Step 2: Calculate Required Retirement Savings​

Once you know your annual spending, you need to determine how much money you’ll need saved by retirement to sustain that lifestyle.

Use the 4% Rule (or 25x Rule) established by the Trinity Study (1998) as a starting point: multiply your annual spending by 25. This assumes you can safely withdraw 4% of your portfolio annually without running out of money.

Formula: Retirement Savings Needed = Annual Spending × 25

Example: $50,000 × 25 = $1,250,000

This means you’ll need $1.25 million saved by age 65 to support $50,000 in annual spending. You can adjust this multiplier based on your risk tolerance (use 30x for more conservative, 20x for more aggressive).

Step 3: Calculate Years Until Retirement​

Subtract your current age from your target retirement age to find how many years your money has to grow.

Formula: Years to Retirement = Retirement Age - Current Age

Example: 65 - 30 = 35 years

This is crucial because compound interest works magic over longer time periods.
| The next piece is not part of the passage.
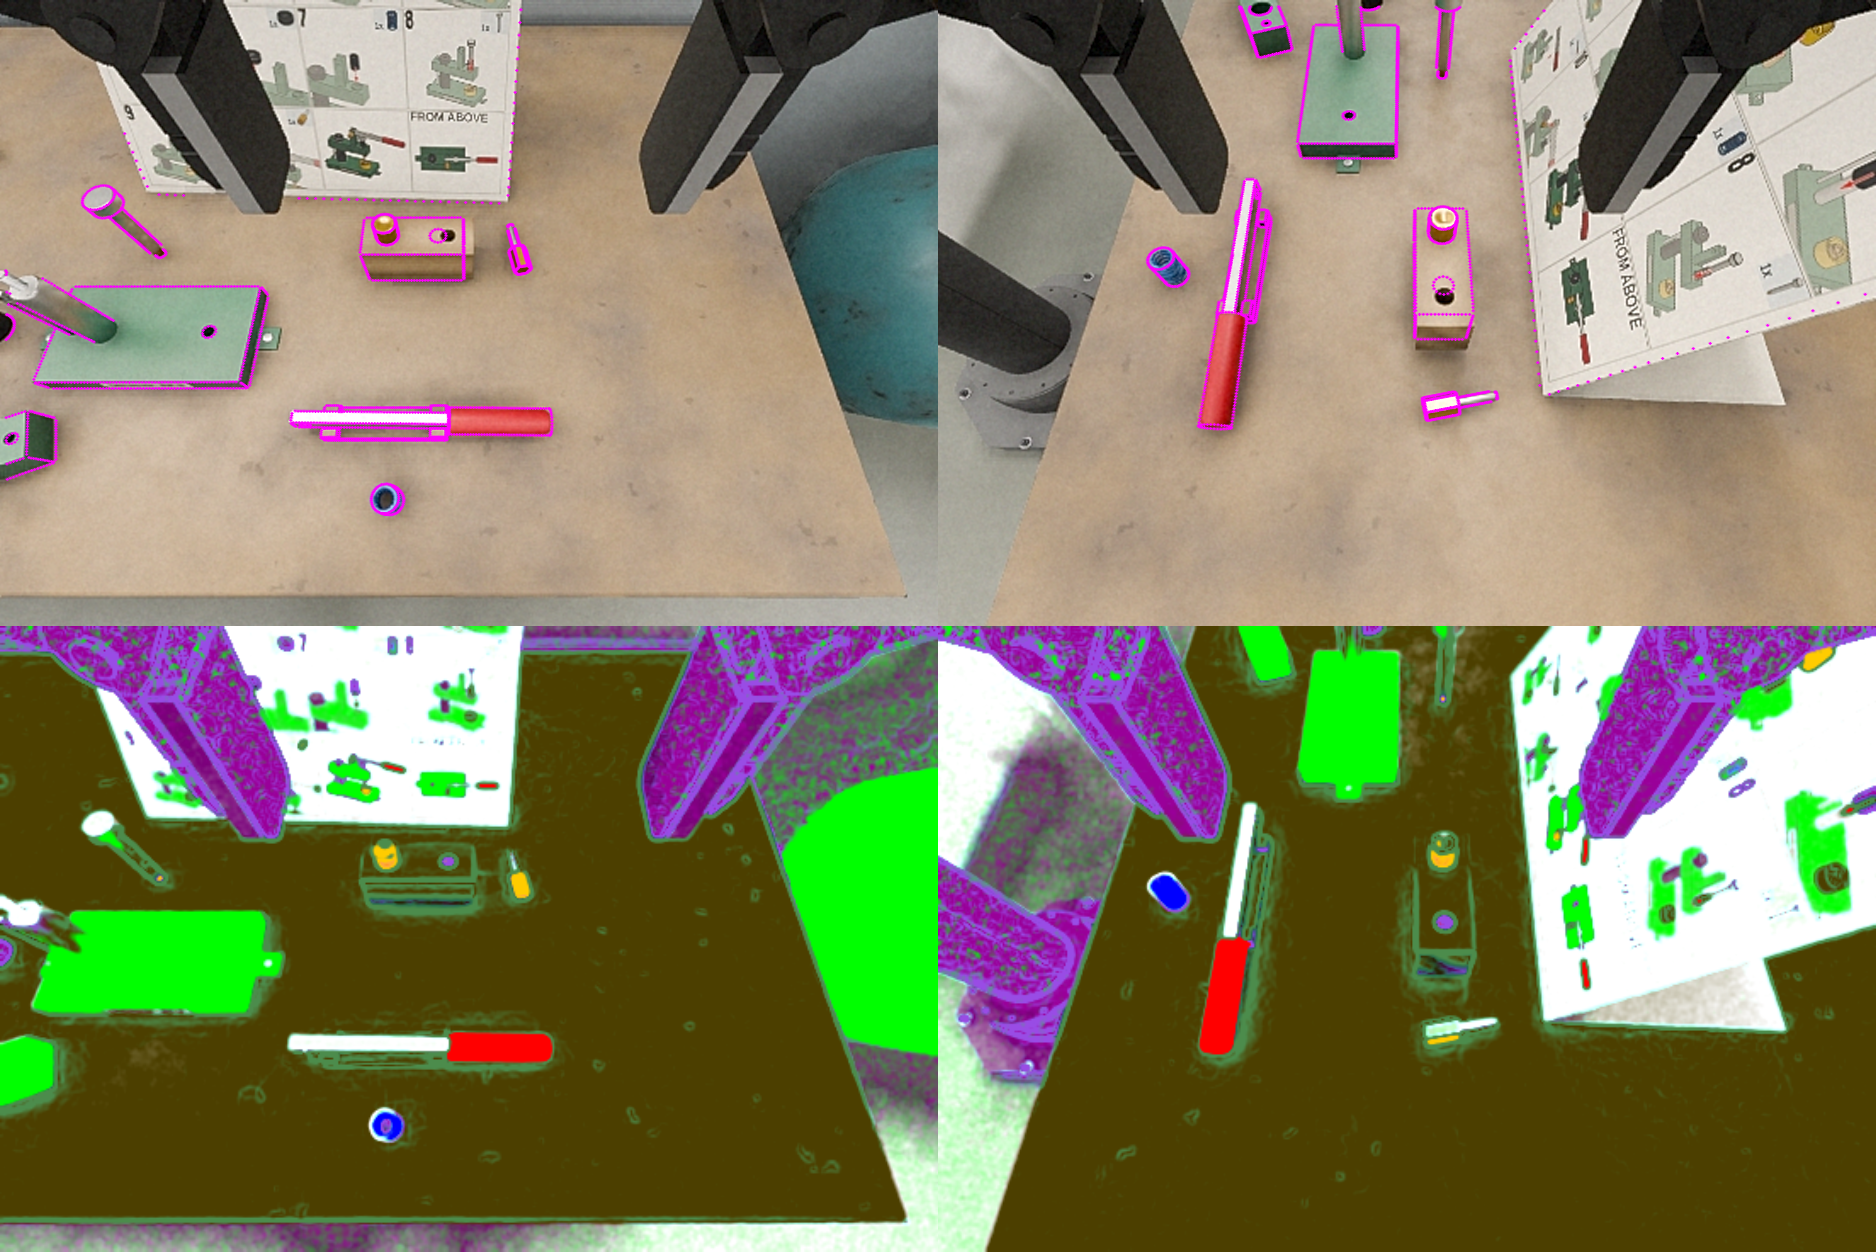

The more years you have, the less you need to save today to reach your Coast FIRE number.

Step 4: Determine Your Investment Return Rate​

Your expected annual investment return significantly impacts your Coast FIRE calculation. Be realistic and conservative in your estimates.

Historical averages: The S&P 500 has returned about 10% annually before inflation (1926-2024), or roughly 7% after inflation. Most financial planners recommend using 6-8% for long-term projections.

Conservative approach: Use 6-7% to account for market volatility, fees, and taxes. It’s better to be pleasantly surprised than disappointed.

Example: We’ll use 7% annual return for our calculations, which is reasonable for a diversified stock portfolio.

Step 5: Calculate Your Coast FIRE Number​

Now comes the main calculation. You need to work backwards from your retirement goal to find how much you need today.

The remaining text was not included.